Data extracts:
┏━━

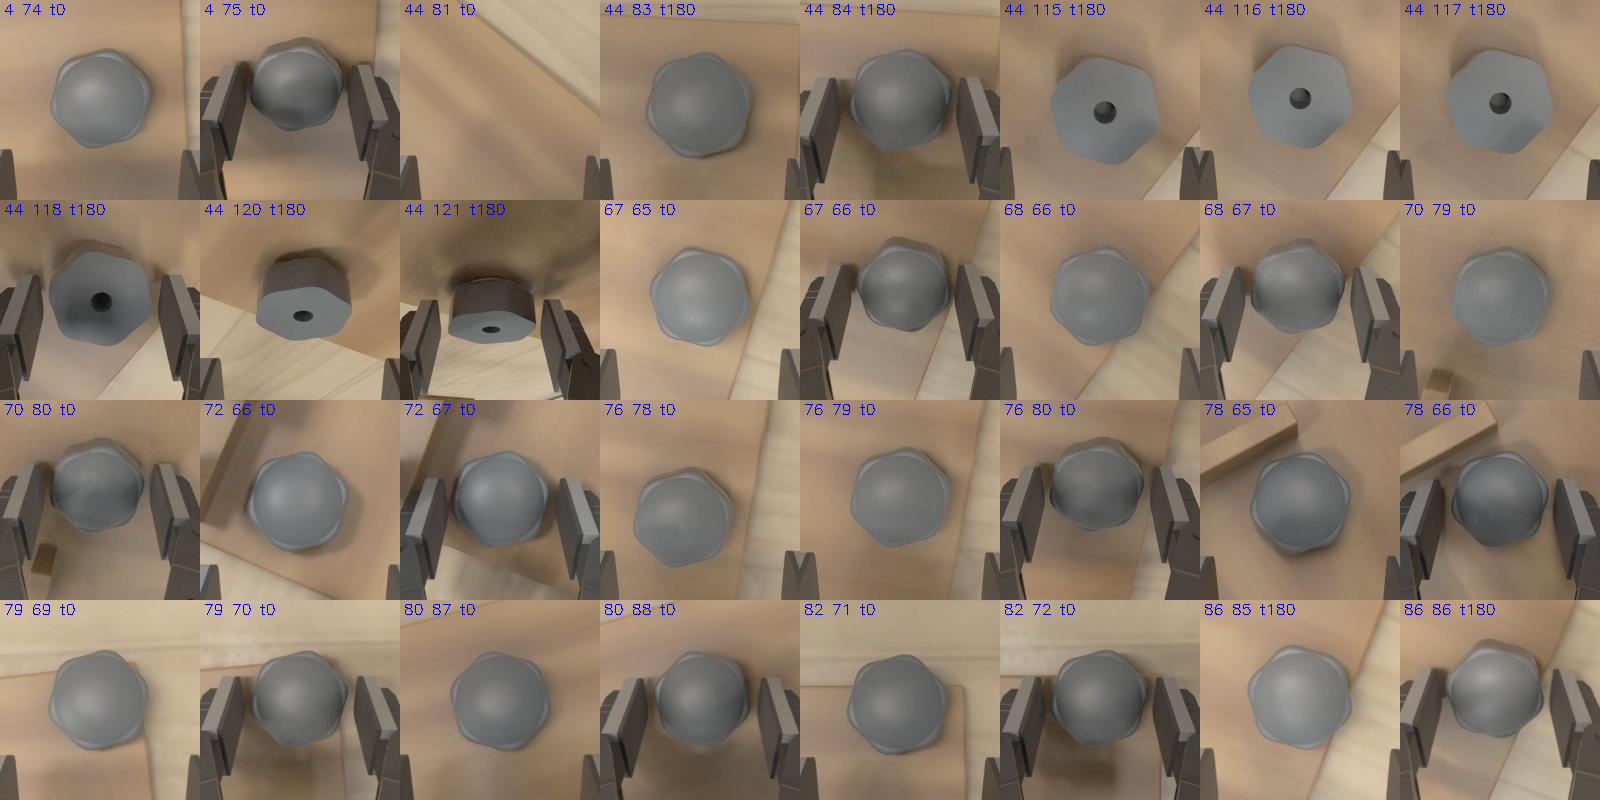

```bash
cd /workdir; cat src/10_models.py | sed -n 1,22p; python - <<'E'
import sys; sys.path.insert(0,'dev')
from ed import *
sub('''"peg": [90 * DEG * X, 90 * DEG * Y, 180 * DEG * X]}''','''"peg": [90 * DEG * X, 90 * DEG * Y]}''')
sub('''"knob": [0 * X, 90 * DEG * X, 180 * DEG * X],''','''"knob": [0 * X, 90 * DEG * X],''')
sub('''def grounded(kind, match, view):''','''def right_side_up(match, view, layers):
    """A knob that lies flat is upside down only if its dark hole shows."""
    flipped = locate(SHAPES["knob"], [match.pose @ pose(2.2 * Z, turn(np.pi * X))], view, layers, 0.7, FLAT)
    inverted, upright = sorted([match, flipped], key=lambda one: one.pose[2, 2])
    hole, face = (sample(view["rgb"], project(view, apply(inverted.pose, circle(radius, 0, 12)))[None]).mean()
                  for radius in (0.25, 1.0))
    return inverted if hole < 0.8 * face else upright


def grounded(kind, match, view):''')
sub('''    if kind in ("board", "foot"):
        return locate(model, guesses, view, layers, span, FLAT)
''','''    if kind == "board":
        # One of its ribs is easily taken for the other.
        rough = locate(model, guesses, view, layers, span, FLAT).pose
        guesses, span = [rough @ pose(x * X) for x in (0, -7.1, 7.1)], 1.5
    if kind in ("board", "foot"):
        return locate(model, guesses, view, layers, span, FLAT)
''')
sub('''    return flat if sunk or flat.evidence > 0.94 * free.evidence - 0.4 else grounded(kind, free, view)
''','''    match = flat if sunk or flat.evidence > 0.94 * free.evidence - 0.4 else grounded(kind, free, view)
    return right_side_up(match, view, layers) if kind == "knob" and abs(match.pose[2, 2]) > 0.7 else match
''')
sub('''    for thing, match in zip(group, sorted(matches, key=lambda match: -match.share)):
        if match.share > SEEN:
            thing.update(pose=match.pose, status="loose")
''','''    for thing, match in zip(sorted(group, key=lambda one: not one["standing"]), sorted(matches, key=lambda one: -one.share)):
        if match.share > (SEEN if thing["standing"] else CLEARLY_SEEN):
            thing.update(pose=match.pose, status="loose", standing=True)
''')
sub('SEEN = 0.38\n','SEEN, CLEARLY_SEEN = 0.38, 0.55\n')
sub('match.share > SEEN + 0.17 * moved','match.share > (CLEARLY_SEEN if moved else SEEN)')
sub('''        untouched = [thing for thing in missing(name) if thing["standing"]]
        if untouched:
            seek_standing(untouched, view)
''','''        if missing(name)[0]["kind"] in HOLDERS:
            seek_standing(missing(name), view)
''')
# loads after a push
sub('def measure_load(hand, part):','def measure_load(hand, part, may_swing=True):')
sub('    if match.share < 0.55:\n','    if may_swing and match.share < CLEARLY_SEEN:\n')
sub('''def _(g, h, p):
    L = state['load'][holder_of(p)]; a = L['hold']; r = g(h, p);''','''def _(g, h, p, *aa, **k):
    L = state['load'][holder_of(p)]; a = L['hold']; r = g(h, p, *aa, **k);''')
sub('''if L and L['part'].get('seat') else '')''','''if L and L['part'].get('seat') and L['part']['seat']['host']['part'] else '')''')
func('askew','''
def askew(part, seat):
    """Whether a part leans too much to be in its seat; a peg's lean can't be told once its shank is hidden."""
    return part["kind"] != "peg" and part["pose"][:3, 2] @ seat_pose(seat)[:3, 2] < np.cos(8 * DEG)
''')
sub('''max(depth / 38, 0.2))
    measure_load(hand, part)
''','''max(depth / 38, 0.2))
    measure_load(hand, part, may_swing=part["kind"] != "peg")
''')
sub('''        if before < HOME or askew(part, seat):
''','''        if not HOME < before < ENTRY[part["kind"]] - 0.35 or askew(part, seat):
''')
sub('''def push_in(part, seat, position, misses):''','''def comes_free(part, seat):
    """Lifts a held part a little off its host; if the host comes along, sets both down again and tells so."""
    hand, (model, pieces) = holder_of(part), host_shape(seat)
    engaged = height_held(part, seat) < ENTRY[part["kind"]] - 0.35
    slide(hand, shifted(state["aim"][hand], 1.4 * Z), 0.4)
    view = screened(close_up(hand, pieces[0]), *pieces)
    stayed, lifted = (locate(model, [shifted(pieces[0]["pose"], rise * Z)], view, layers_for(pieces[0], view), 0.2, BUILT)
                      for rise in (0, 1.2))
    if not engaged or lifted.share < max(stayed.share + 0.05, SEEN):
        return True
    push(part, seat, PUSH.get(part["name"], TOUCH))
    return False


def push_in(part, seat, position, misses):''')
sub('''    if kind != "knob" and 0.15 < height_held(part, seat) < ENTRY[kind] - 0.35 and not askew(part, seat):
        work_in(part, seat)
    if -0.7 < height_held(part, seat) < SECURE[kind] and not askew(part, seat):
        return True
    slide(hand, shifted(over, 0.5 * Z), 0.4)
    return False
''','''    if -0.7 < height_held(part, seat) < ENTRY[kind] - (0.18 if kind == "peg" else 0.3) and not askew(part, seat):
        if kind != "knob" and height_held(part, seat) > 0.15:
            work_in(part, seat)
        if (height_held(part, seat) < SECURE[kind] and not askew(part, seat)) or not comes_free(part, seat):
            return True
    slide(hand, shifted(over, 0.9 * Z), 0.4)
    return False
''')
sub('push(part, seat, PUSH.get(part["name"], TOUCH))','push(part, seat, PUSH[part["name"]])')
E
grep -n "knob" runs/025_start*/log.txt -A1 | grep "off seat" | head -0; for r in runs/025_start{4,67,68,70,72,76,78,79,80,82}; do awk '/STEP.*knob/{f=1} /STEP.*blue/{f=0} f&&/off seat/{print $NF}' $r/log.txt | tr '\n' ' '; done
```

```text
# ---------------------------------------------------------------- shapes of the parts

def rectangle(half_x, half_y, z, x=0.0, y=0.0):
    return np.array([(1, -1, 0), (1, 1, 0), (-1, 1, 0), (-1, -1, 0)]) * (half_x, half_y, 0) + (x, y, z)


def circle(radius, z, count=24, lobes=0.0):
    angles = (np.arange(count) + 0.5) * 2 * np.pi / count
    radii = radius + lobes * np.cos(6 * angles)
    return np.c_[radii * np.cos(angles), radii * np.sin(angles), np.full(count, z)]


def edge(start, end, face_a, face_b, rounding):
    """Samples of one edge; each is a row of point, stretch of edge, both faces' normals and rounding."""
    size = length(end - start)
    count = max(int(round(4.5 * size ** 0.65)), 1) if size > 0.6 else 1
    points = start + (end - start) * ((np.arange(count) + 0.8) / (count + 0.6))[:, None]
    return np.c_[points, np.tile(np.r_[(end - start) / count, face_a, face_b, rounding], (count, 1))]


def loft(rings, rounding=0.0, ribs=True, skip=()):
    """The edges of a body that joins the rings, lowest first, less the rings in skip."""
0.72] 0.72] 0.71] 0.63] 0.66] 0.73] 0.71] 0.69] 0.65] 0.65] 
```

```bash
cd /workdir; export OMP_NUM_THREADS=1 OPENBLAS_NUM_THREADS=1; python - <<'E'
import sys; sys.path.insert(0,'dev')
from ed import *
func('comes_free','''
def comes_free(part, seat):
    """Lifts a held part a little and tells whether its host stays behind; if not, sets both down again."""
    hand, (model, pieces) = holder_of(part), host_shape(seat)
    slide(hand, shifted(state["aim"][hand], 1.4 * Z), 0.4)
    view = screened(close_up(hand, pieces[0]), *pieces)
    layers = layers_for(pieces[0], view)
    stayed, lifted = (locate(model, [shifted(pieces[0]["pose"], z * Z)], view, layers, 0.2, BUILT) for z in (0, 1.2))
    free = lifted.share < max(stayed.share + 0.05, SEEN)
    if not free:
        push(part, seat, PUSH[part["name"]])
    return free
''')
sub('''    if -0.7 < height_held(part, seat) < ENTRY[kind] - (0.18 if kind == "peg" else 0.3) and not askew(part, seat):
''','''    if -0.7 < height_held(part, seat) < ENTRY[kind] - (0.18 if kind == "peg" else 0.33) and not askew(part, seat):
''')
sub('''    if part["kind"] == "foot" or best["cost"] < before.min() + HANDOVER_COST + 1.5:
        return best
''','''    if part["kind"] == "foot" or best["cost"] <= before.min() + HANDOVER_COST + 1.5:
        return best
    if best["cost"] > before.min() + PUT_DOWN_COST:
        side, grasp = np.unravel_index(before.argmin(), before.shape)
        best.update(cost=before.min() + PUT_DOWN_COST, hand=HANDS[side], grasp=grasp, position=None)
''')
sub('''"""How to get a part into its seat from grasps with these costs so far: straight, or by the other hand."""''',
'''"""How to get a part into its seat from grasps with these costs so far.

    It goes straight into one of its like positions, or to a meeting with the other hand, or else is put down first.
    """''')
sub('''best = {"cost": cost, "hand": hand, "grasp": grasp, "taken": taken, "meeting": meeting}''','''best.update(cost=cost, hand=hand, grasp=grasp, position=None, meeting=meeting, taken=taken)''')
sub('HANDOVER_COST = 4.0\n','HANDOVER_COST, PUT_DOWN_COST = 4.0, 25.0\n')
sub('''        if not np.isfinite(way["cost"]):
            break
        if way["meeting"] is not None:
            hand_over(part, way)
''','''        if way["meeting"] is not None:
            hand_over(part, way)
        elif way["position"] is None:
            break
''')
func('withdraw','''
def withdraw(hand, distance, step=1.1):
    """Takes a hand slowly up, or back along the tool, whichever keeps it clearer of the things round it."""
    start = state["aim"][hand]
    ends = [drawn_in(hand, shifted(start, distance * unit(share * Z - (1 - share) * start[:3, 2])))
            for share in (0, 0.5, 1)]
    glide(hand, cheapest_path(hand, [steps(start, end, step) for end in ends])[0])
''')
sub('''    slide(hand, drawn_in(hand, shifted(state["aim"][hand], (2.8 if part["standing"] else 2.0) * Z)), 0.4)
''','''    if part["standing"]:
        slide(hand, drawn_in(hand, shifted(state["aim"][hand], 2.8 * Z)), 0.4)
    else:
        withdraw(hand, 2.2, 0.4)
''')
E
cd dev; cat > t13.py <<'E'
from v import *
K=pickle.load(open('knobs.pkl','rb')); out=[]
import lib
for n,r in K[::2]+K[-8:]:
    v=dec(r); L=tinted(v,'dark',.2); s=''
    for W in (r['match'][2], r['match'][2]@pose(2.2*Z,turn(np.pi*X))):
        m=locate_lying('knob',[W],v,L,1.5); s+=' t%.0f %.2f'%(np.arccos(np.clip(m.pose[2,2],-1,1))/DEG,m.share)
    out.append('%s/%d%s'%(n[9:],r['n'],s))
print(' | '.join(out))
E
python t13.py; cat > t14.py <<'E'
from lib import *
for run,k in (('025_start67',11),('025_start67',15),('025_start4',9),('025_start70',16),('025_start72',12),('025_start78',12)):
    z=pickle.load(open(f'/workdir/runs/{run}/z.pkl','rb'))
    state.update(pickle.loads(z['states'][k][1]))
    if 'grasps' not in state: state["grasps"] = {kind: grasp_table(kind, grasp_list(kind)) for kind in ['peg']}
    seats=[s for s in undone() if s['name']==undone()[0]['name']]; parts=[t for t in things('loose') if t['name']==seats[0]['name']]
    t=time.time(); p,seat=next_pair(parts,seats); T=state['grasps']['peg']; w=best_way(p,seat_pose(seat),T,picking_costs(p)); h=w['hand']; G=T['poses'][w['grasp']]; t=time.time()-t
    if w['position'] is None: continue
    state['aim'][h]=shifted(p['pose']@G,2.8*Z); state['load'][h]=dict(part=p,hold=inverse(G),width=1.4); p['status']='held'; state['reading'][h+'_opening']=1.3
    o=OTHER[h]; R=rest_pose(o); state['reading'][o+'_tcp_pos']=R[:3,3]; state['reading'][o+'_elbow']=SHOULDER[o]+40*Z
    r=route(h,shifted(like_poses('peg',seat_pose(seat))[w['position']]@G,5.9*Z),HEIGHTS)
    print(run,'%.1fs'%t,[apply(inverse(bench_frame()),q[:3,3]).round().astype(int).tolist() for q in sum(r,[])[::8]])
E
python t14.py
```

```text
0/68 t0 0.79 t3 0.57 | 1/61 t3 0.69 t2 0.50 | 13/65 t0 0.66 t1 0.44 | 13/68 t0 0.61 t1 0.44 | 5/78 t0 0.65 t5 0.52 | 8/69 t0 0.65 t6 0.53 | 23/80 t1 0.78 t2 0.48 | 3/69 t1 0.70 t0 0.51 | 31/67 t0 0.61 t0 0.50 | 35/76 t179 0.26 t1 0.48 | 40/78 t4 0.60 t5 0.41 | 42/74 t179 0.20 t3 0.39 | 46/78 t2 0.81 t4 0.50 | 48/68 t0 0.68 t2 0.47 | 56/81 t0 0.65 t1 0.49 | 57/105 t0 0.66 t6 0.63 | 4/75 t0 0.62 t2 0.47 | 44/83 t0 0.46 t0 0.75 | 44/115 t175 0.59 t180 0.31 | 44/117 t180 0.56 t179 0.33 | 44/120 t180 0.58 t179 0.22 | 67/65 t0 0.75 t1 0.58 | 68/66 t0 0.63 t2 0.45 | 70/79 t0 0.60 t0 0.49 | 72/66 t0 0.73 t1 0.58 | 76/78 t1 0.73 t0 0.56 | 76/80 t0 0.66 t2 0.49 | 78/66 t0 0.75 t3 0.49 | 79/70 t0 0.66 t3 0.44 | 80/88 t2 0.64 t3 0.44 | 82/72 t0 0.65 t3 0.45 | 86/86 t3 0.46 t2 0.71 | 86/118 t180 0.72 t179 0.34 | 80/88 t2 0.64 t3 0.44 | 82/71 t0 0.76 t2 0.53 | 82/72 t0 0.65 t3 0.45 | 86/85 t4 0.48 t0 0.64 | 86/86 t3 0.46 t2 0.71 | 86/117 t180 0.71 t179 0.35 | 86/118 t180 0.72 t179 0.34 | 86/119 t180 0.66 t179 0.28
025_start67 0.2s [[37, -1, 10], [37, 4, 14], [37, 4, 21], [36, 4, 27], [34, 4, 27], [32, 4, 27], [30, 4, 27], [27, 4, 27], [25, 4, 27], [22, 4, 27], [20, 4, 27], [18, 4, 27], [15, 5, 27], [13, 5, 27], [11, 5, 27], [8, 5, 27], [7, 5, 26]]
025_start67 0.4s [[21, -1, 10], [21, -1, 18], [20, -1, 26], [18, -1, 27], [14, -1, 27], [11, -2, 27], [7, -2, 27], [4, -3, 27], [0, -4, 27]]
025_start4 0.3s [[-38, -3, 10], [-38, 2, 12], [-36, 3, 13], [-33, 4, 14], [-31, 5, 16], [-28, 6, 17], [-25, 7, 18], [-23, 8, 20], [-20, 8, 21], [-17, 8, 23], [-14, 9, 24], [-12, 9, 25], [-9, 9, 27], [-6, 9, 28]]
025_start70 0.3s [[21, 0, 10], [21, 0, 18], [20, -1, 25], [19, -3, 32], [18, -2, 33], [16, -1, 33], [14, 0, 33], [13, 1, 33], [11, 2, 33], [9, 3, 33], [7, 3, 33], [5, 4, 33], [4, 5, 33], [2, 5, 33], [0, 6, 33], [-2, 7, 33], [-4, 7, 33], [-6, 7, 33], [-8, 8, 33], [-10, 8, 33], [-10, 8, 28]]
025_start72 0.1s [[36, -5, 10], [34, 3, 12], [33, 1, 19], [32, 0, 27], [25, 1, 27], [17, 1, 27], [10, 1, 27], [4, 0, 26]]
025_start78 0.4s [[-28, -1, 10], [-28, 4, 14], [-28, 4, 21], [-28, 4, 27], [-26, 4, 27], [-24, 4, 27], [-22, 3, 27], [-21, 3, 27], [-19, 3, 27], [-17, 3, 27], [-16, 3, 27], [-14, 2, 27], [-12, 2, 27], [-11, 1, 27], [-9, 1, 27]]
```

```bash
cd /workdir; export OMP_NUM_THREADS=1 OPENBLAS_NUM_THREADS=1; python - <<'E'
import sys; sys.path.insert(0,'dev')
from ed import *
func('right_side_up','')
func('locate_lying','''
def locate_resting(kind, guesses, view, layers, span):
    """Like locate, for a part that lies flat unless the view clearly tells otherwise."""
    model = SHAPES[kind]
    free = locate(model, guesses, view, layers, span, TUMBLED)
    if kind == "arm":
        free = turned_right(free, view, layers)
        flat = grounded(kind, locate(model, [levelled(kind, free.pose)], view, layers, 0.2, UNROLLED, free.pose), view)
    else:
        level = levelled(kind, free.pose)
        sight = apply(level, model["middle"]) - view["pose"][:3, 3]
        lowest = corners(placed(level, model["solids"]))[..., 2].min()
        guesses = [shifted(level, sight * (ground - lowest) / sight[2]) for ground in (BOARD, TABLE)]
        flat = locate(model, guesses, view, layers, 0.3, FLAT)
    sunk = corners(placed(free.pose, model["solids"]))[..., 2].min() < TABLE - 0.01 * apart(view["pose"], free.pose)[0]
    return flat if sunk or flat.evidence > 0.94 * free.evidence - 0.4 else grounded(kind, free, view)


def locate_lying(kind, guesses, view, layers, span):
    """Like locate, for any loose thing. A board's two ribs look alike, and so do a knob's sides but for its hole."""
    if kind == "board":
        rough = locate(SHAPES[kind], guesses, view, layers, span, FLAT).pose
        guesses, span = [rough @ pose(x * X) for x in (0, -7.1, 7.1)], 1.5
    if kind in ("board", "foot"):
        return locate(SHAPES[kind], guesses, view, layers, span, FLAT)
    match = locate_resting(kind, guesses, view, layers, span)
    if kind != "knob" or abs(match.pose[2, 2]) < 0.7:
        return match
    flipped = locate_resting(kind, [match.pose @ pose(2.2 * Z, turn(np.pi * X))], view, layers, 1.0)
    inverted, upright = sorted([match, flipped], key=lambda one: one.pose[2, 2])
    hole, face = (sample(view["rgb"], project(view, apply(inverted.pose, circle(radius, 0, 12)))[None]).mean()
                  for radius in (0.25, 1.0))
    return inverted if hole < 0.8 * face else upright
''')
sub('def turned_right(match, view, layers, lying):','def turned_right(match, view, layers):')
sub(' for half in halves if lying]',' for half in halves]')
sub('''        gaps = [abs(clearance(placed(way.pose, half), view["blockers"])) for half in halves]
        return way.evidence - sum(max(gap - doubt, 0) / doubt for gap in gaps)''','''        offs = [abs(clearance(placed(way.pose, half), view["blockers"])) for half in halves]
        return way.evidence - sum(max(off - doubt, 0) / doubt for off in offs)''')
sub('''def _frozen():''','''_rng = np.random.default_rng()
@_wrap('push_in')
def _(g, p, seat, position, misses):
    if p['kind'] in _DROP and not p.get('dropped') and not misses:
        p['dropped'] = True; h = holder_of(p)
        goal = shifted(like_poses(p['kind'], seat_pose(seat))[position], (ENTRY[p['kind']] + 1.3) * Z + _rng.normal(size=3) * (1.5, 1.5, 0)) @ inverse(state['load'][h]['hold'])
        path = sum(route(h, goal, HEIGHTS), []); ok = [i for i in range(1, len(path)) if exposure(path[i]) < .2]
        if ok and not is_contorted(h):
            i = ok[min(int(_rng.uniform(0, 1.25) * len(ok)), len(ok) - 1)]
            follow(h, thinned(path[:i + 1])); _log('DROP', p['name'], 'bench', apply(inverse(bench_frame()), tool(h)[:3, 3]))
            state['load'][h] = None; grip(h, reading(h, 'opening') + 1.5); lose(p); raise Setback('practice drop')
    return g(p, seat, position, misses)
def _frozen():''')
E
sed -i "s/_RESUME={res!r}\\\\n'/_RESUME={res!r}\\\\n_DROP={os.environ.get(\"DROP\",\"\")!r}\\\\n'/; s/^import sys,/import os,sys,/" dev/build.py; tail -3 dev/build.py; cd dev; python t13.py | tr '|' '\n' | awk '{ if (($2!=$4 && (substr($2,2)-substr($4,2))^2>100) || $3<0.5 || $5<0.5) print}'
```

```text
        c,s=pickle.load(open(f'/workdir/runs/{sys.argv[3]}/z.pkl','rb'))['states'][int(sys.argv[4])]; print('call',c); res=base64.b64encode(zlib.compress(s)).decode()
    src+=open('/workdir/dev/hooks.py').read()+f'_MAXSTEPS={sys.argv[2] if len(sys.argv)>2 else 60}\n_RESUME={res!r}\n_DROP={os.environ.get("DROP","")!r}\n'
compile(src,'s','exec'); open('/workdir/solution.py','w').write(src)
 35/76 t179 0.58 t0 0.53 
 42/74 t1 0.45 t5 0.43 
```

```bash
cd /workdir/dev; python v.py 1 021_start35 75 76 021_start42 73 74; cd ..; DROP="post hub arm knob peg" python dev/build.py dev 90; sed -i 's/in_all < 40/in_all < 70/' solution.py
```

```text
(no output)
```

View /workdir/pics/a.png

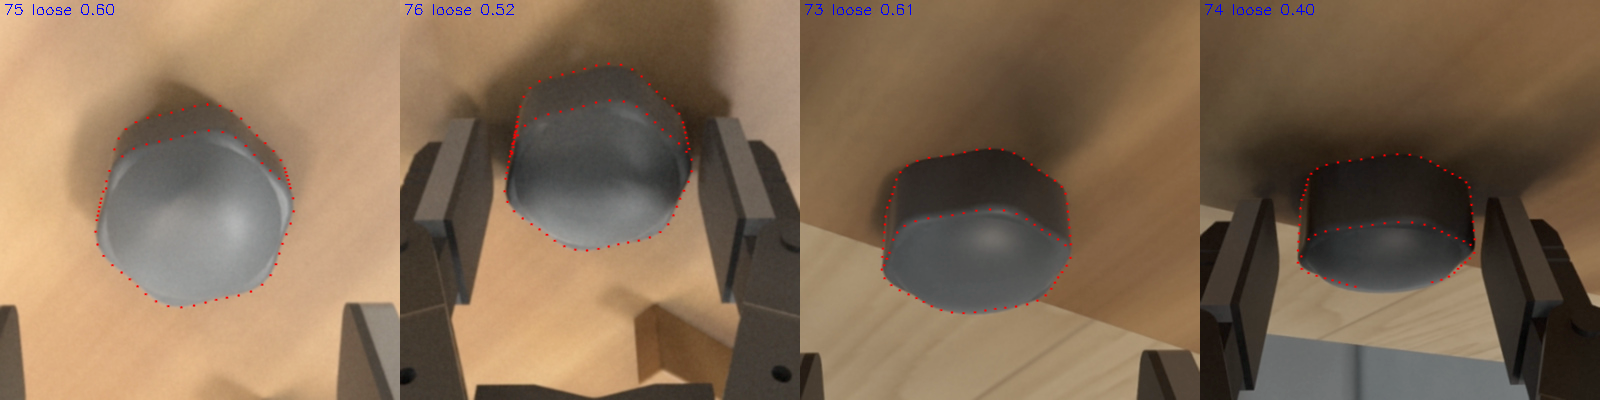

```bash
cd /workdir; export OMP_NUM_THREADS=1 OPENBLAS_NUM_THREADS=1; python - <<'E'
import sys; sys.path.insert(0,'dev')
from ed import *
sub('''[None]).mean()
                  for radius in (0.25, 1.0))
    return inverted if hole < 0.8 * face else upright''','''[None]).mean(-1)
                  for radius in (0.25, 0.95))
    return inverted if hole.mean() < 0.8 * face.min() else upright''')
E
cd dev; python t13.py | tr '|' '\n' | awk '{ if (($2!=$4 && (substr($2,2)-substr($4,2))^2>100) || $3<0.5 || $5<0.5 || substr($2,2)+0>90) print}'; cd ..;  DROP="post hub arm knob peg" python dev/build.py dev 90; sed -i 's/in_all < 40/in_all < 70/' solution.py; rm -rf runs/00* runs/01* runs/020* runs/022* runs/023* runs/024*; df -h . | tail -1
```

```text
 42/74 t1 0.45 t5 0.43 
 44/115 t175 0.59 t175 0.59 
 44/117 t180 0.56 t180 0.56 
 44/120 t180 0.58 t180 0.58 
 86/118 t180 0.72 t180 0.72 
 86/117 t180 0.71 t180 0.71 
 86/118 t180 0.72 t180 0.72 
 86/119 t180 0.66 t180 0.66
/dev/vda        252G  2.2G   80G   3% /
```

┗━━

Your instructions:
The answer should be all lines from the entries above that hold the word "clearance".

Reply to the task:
sub('''        gaps = [abs(clearance(placed(way.pose, half), view["blockers"])) for half in halves]
        return way.evidence - sum(max(gap - doubt, 0) / doubt for gap in gaps)''','''        offs = [abs(clearance(placed(way.pose, half), view["blockers"])) for half in halves]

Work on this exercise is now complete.